Celebrating The Apple
A sure sign of fall in Middleville is the sweet smell of apple cider freshly pressed in the Museum’s apple press. Families carrying baskets and bushels of apples take their turn to drop their apples in the large wooden vessel at the top of the old press. The handles on either sides turn around and around to move the cogs that grind and crush the apples before they drop into a wooden barrel below. An iron wheel is turned on a spiral pole lowering a wooden disc to press down on the pulp and squeeze the juice into the flat channel that empties into a container at the bottom.

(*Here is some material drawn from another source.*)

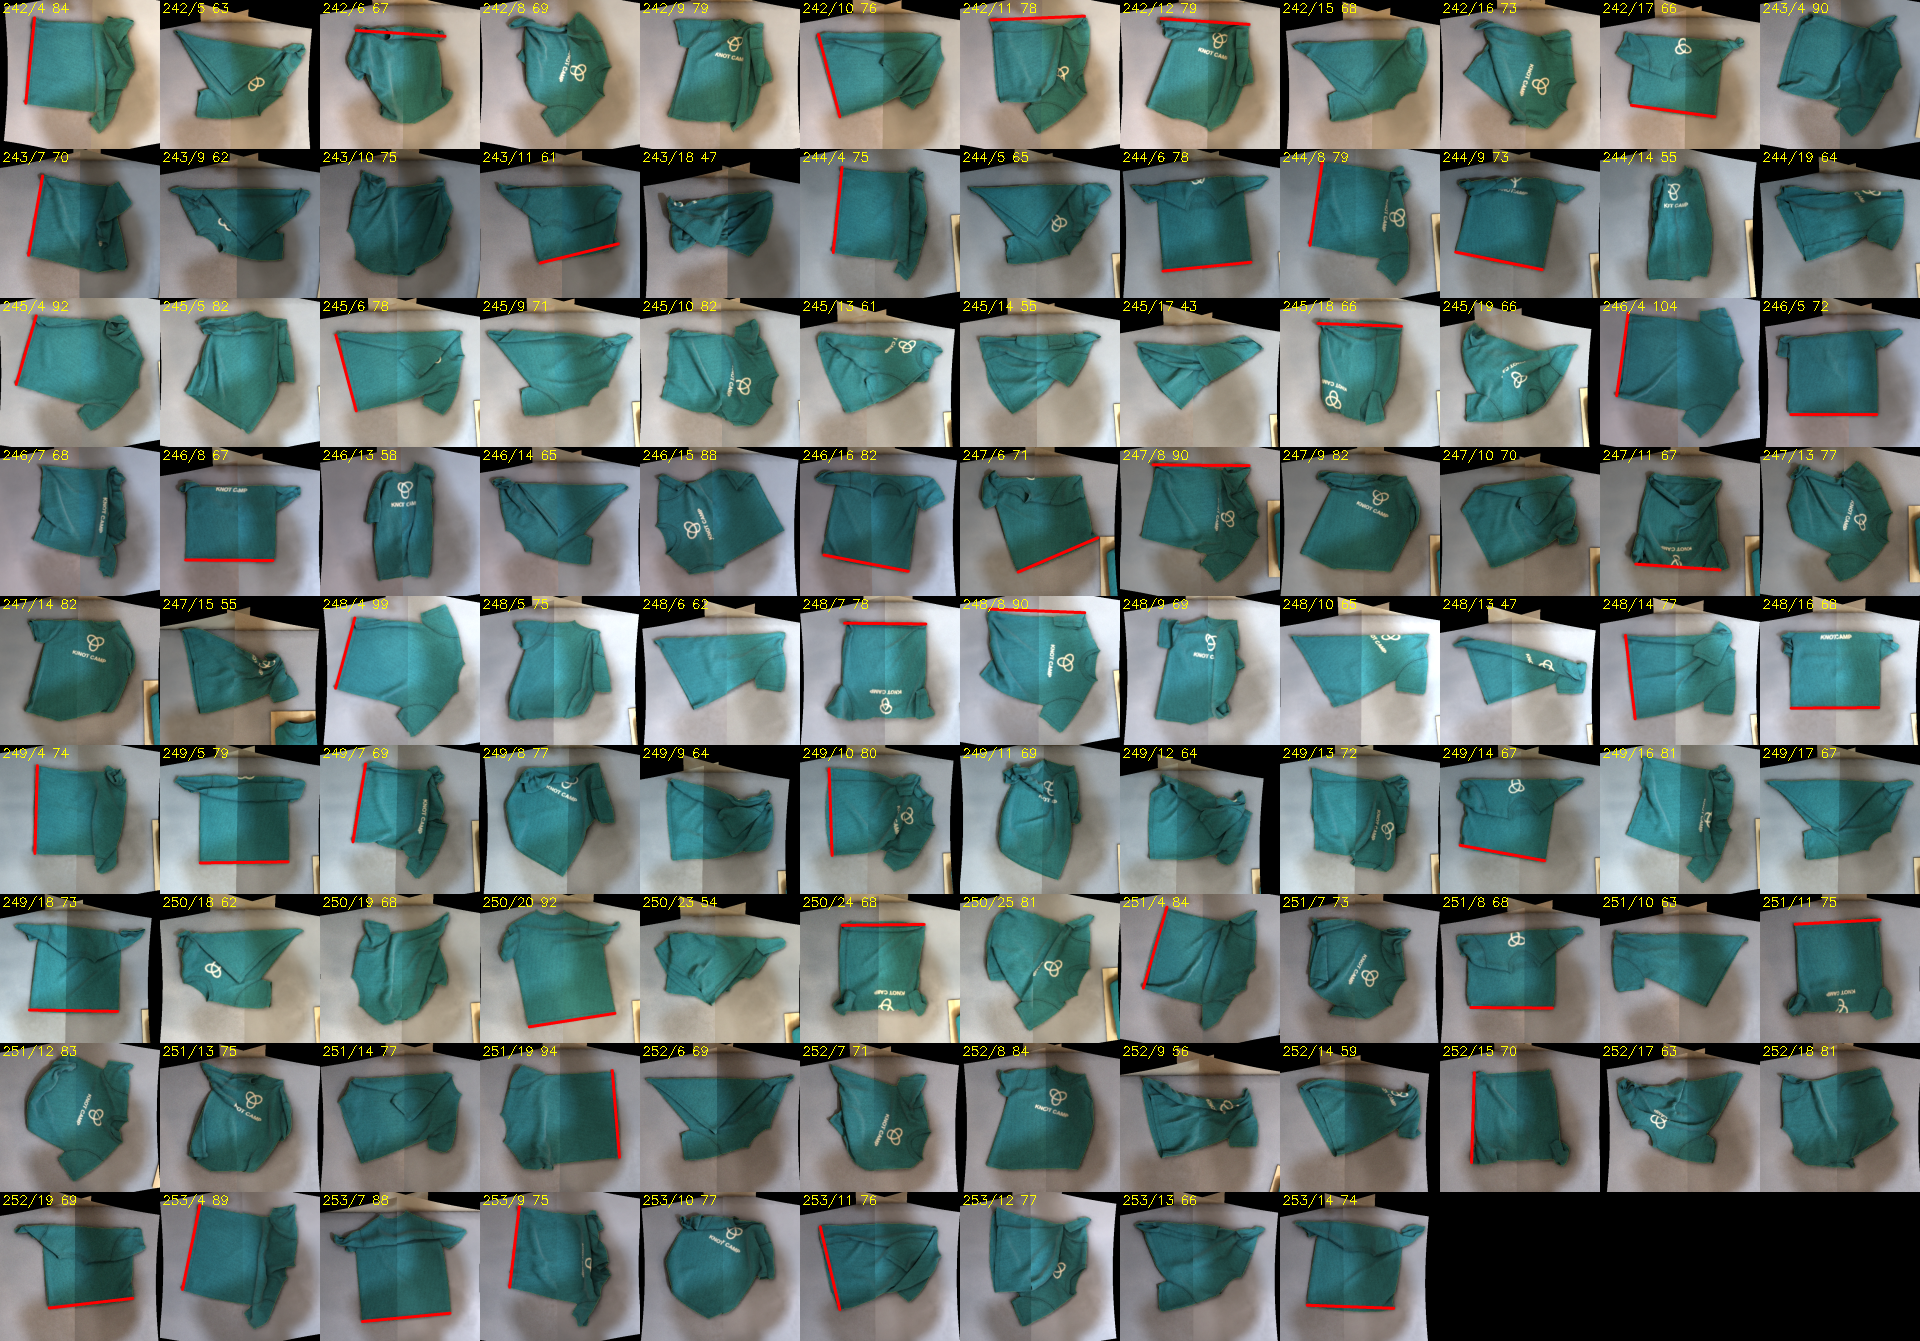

Nothing beats the taste of the freshly pressed juice and the fun of using the old ‘machine’ with manual labour as our ancestors would have done as part of their daily life.
Old time apple varieties are hard to find these days, but a few will recall the traditional MacIntosh, Wealthy, Snow, St. Laurence, Wolfe River and Transparent varieties that grew on the old homesteads in Lanark County. One local variety, the ‘Lanark Greening’, was grown by Robert Anderson who came to Canada as a young boy in the early 1800s. A life long passion for growing fruit trees led to his development of this variety of apple right here in Lanark County. He established an orchard in Fallbrook. Ontario where he grew fruit trees and he sold the Lanark Greening all around the area for decades.
Compiled with information from C. Smith’s article, ‘The Story of the Lanark Greening Apple’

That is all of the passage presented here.